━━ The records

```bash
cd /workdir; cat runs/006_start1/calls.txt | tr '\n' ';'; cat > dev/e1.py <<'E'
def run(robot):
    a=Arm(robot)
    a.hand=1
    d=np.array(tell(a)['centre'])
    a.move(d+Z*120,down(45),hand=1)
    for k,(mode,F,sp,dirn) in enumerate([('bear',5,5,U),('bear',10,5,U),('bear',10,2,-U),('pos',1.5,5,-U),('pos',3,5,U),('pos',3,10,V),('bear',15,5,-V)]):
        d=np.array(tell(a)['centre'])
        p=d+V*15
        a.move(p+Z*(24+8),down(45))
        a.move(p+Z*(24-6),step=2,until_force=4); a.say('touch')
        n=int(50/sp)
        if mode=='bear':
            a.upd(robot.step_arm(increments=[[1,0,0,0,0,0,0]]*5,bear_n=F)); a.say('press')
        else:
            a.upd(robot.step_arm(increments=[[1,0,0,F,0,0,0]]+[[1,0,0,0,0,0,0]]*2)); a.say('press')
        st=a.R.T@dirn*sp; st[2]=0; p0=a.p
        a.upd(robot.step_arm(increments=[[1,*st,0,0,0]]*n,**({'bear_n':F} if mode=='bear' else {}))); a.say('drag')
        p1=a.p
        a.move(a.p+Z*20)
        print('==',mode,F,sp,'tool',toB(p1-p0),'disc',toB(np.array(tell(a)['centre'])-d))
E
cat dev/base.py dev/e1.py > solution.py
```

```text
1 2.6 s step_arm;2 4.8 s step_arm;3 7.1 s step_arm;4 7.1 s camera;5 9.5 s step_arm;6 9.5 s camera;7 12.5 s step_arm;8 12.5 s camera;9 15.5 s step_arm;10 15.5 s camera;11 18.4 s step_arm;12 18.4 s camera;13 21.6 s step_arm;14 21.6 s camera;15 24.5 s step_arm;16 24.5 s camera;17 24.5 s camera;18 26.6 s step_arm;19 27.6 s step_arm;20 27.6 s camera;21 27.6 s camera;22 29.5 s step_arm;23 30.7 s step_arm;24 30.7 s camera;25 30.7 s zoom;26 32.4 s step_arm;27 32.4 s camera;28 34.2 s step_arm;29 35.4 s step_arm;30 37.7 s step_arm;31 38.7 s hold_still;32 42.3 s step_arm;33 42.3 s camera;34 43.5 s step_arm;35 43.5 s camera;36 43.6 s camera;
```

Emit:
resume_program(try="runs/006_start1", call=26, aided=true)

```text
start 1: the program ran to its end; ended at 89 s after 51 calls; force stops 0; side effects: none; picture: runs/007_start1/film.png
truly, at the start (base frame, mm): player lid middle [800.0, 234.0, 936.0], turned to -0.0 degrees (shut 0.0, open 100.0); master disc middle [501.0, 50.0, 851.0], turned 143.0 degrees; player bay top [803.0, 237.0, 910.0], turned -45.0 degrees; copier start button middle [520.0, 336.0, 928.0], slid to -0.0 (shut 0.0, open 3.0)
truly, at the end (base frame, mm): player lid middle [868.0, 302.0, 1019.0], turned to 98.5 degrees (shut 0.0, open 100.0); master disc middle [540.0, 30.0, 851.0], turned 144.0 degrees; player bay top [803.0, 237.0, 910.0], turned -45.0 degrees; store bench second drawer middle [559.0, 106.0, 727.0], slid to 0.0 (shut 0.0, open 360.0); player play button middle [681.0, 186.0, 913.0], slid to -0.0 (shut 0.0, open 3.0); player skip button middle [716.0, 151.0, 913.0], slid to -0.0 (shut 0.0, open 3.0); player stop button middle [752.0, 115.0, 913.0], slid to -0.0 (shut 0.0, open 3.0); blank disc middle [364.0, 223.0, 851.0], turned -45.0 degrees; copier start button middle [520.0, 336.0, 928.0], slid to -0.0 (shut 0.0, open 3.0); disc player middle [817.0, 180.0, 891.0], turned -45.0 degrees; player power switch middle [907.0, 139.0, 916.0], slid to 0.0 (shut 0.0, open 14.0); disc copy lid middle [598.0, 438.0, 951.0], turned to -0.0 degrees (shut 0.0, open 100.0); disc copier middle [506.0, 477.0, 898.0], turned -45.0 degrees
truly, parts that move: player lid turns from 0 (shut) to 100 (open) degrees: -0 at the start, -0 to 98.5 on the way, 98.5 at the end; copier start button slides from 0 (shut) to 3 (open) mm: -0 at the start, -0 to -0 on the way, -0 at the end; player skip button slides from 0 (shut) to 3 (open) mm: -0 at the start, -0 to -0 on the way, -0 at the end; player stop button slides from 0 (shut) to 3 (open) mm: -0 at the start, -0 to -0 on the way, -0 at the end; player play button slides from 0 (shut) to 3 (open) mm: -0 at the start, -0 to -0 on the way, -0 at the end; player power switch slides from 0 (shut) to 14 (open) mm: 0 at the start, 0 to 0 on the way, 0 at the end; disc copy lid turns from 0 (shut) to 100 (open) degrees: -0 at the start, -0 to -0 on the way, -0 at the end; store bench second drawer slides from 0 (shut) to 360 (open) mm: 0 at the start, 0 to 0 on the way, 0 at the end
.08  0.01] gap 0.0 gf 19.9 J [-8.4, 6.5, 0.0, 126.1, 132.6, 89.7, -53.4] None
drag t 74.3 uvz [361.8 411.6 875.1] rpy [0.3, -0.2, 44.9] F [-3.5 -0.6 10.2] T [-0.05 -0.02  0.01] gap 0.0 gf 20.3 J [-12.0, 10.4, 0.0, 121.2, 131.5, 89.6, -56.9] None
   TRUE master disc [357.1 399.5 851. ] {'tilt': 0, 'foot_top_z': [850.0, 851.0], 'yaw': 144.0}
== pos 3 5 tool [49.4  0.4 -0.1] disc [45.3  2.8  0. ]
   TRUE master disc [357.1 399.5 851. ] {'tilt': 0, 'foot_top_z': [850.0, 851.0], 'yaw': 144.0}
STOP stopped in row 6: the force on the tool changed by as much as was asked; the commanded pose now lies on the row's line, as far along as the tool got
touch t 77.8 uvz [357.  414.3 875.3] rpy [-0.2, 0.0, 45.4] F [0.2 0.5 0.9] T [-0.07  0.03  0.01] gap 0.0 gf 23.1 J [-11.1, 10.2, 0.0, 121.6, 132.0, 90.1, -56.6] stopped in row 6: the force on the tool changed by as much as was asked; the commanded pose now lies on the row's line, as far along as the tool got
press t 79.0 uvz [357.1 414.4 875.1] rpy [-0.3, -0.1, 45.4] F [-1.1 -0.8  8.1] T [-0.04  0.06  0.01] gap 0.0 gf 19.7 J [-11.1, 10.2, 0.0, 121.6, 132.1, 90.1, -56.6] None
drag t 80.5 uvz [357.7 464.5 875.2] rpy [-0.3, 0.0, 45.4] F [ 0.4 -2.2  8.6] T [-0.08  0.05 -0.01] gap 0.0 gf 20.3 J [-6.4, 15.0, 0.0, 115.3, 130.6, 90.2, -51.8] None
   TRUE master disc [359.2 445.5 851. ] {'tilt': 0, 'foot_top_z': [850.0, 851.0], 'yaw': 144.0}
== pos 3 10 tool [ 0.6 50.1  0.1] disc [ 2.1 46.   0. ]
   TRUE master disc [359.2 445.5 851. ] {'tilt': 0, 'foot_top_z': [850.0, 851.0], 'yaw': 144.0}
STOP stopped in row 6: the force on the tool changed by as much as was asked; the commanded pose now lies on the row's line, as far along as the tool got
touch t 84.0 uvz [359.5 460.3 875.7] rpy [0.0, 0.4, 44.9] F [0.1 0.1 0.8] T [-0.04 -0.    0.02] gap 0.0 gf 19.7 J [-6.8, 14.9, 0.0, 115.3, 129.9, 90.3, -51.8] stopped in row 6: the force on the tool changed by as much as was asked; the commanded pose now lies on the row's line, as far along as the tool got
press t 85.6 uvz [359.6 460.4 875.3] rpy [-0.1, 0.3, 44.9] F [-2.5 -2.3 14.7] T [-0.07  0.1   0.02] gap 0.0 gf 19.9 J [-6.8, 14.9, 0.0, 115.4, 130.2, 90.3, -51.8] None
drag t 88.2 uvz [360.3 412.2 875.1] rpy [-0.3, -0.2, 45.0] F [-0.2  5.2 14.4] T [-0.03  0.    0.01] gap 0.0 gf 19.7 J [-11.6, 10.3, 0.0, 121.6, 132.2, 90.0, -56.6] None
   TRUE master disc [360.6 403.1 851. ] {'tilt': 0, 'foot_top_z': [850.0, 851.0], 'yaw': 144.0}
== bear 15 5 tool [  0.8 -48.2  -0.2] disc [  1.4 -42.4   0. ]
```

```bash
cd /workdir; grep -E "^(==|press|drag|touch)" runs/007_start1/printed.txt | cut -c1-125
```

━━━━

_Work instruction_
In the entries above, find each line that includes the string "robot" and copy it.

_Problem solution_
def run(robot):
    a=Arm(robot)
            a.upd(robot.step_arm(increments=[[1,0,0,0,0,0,0]]*5,bear_n=F)); a.say('press')
            a.upd(robot.step_arm(increments=[[1,0,0,F,0,0,0]]+[[1,0,0,0,0,0,0]]*2)); a.say('press')
        a.upd(robot.step_arm(increments=[[1,*st,0,0,0]]*n,**({'bear_n':F} if mode=='bear' else {}))); a.say('drag')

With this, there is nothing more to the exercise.